まずは時間的な余裕が生まれたことが大きな変化ですね。東京にいる時から、夫も積極的に育児をしていましたが、通勤時間だけで往復3時間かかっていたので、限界があったんです。でも今はその通勤時間がまるっと家族の時間になったのが嬉しい変化です。酒田に戻ってから夫がすごくリラックスしているのが伝わってきて、通勤時間や満員電車がかなりストレスになっていたんだなって、移住してから気付きました。夫婦ともお酒が好きなので、機会があれば酒田の美味しい日本酒を一緒に飲むようにもなりました。
また、東京にいる時はペーパードライバーでほとんど運転していなかったんですが、酒田は道が広いし車通りもそんなに多くないので、安心して運転できるようになりました。さすがに冬は雪が多くて、初めて前が見えなくなる「ホワイトアウト」を経験したり、ありえない滑り方をするなどちょっと怖い思いもしましたが、スピードさえ出さなければ大丈夫なんだなって自信もつきました。
はい! 築40年の空き家を購入してリフォームしました。移住する際、住まいに関してこだわったポイントは、「義理の両親の近くに住む」ということでした。子どもにとって、お世話してくれたり困ったときに助けてくれる人が多いというのはすごく心強いし、いろんな価値観の人と接することが大切だなと思うんですよね。なので移住してすぐの住まいは、子どもが少し大きくなったら歩いて行き来できる地域のマンションに入居し、一軒家を買う計画はなかったんです。でも2人目が生まれ、部屋が手狭になったこともあり、住み替えを検討することにしました。ただエリアは絶対に変えたくないと思っていたので、なかなか見つからず・・・、以前住んでいたマンションからほど近いこの物件に出会えたのは本当にラッキーでした。そして住宅購入とリフォーム費用の一部は、「酒田市住宅リフォーム総合支援事業」と「移住定住者住宅支援補助金」を利用させてもらったのですが、移住者向けの住宅補助金は、あと1年この物件との出会いが遅かったら該当しなかったので、やっぱり運命だったのかなと思います。補助金の情報もありがたいことに職場の方が教えてくださって、酒田の人ってとても面倒見が良くて優しいなぁと思います。
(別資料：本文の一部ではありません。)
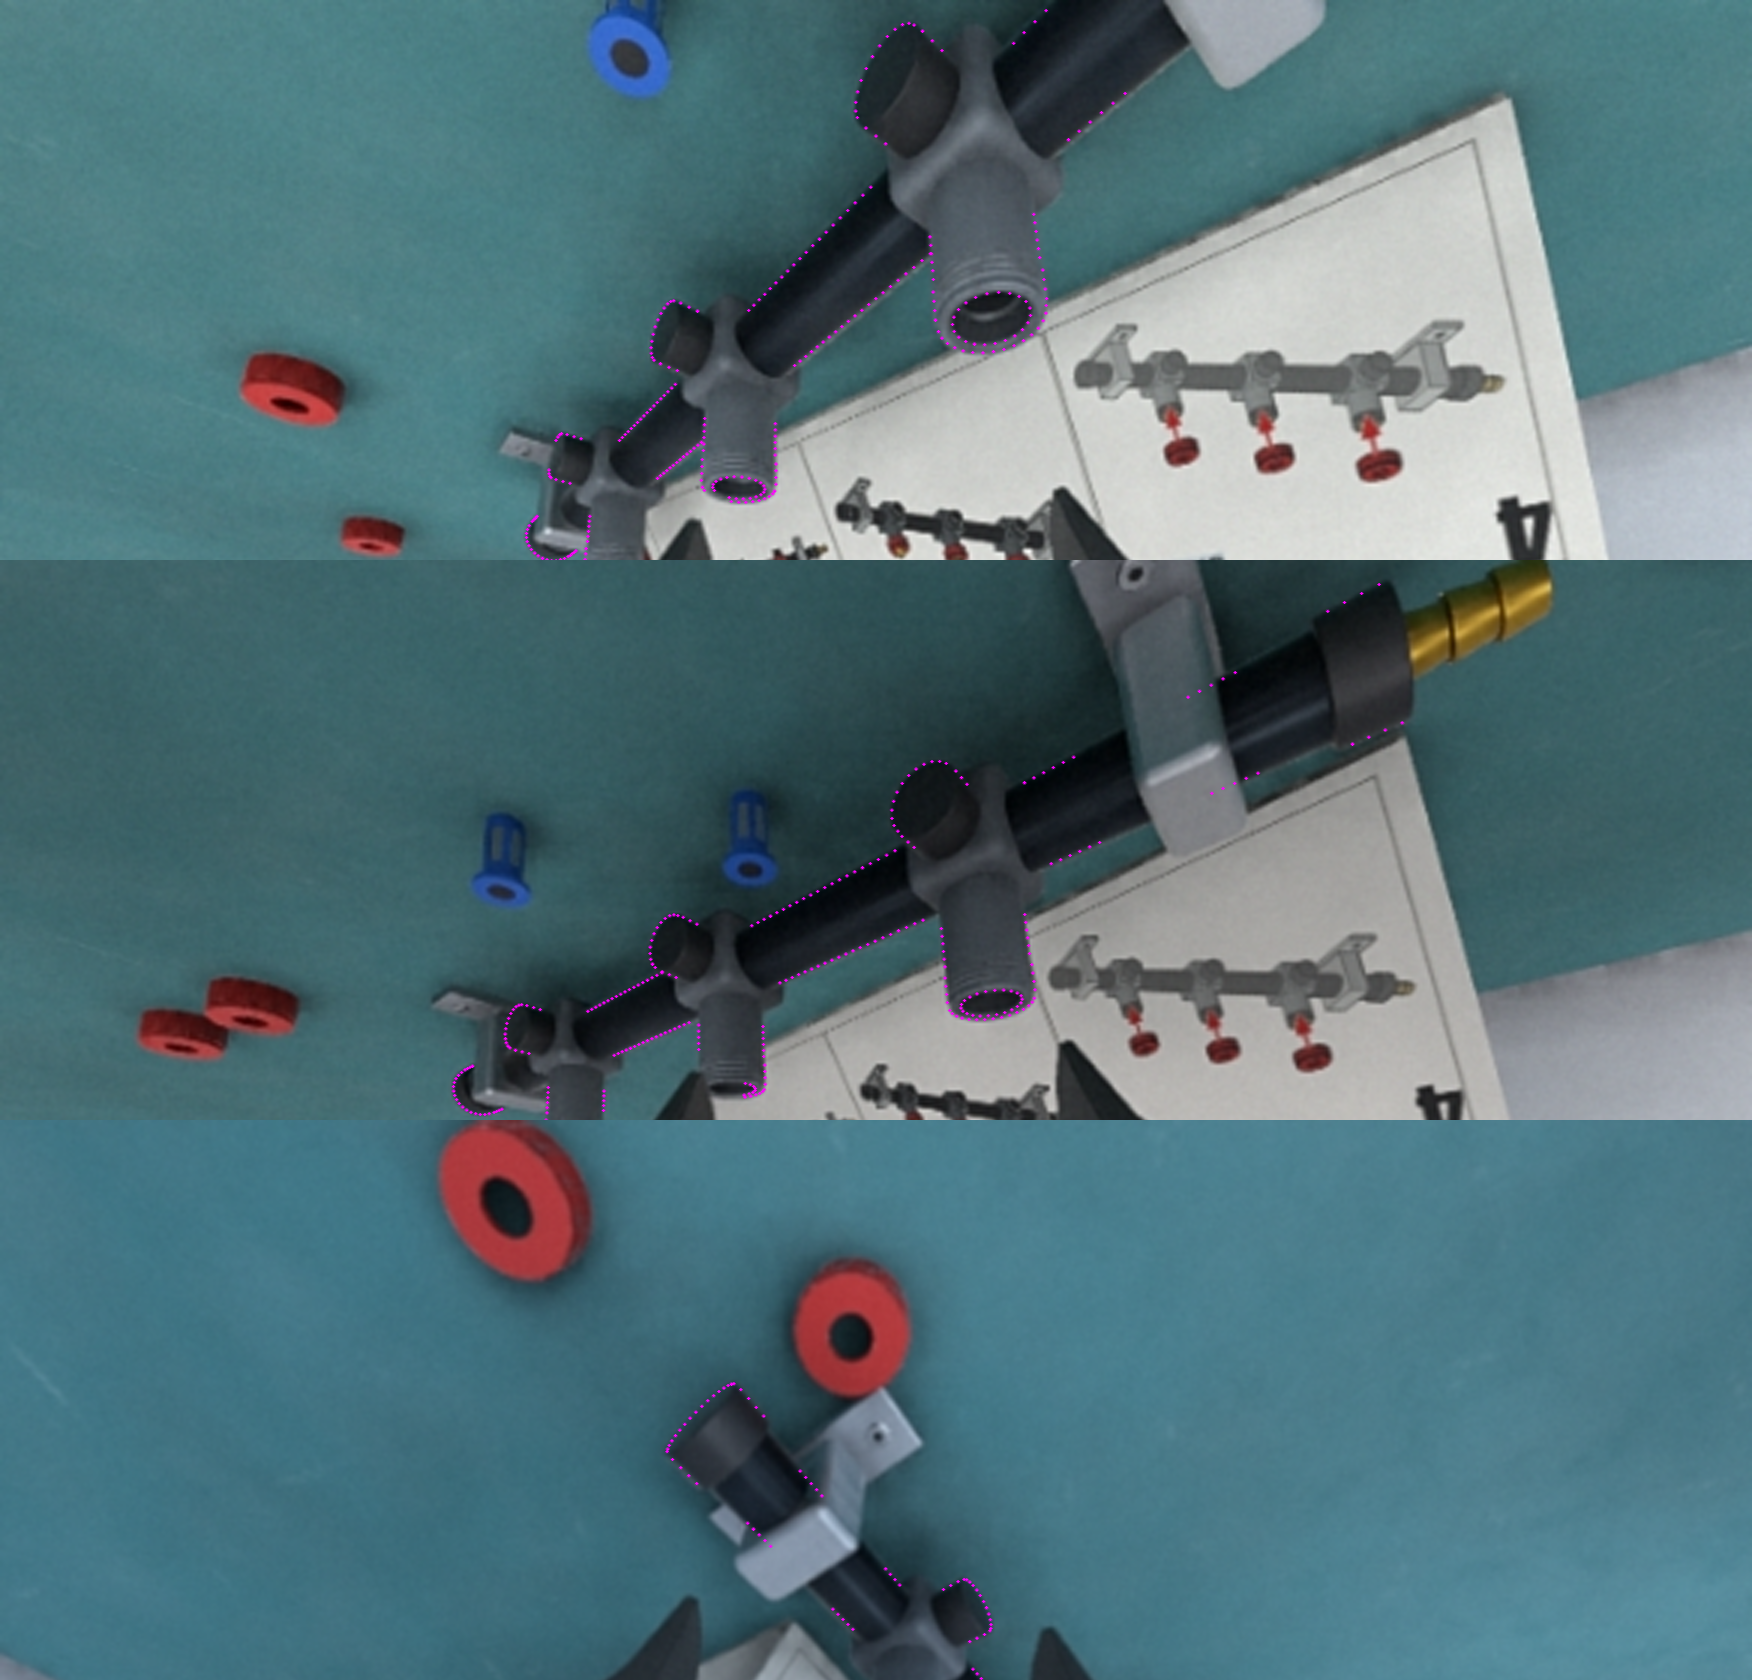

どこに行っても、良い所や大変なことってあると思うんですけど、私はどんなところに住んだとしてもそこを楽しみたいって考える性格なんです。なので、そうじゃないタイプの方に「どうぞ!来てください!」とは軽々しく言えないところはありますよね・・・、冬はそれなりに寒いですし。 でも、移住を検討しているということは、理想の暮らしのイメージみたいなものがあるかと思います。私の場合は、自然が豊かな場所で暮らしたいって気持ちでしたし、夫にとっては自分の生まれ育った場所で子どもを育てたいって気持ちですね。そういう気持ちがブレなければ、あとは暮らしながら楽しみを見つけていけるんじゃないかなって思います。酒田の人ってシャイな人が多いんですけど、子どもと近所を歩いていると、必ず声を掛けてくれるので、娘も挨拶を返したり、自分からどんどんおしゃべりを始めたりして、その温かさと距離感がとっても心地良いんです。東京では小さい子に声を掛けたいなって気持ちを持ってる人はいても、気軽に話しかける文化がないので、こういう交流も地方ならではですよね。
時間的にも空間的にも余裕のある暮らしの中で、家族みんながのびのびと生活を楽しんでいて、酒田に移住して良かったと思っています!